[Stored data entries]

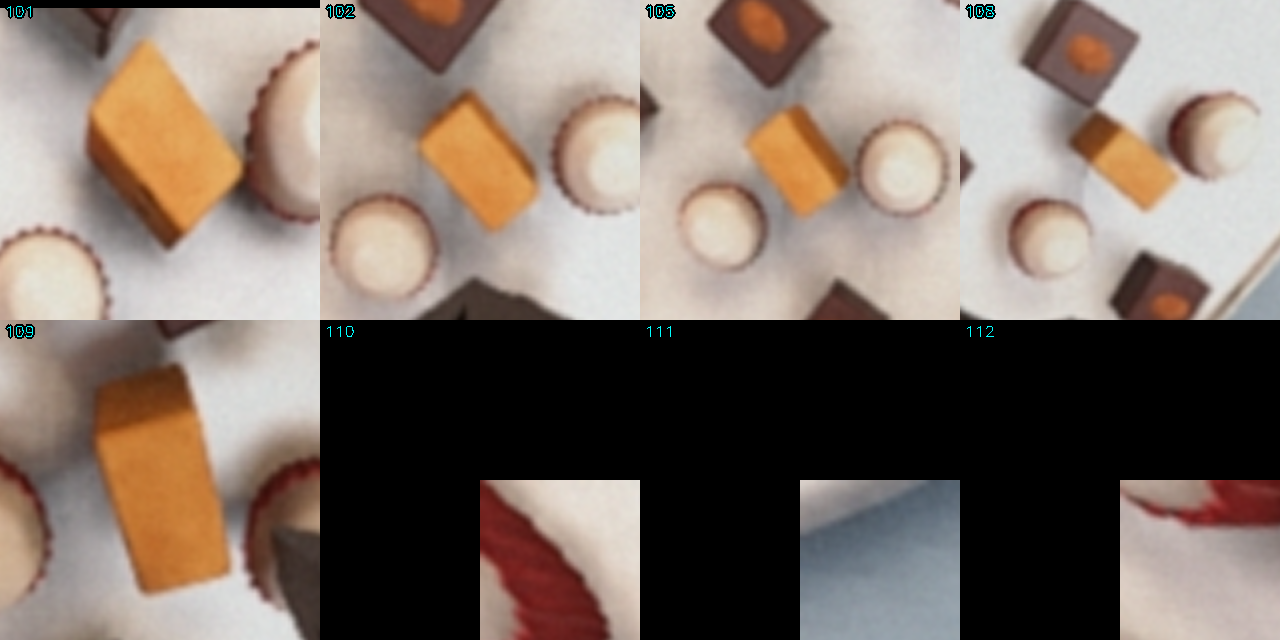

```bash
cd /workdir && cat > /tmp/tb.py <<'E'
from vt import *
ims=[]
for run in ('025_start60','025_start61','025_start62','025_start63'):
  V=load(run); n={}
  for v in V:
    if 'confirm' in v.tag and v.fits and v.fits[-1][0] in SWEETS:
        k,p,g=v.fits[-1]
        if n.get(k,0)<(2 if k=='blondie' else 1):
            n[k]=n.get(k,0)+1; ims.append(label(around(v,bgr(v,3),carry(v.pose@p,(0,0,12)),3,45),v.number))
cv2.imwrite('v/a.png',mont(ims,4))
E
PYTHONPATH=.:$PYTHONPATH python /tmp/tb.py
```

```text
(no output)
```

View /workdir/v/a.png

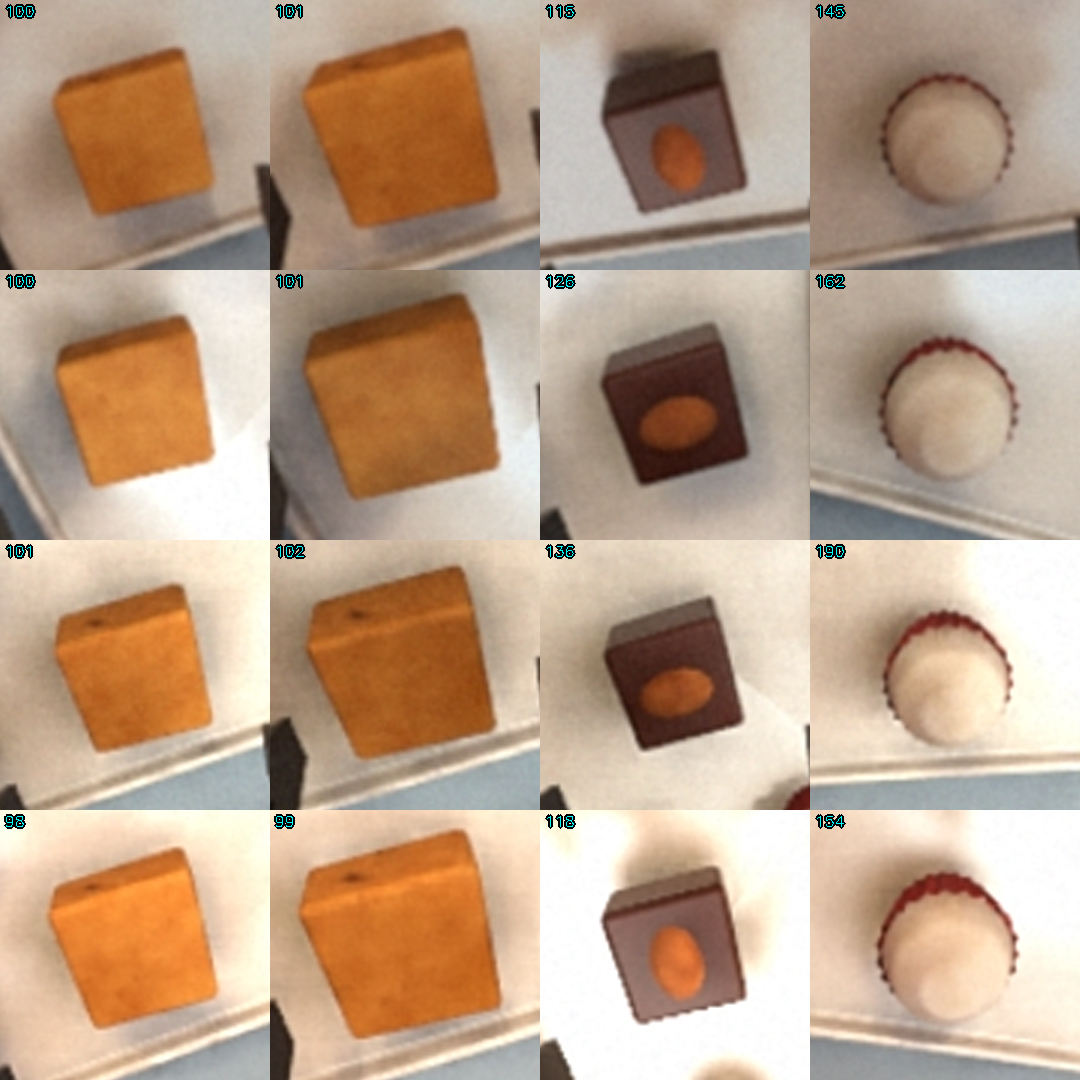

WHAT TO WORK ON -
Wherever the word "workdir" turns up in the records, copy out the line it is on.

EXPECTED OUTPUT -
cd /workdir && cat > /tmp/tb.py <<'E'
View /workdir/v/a.png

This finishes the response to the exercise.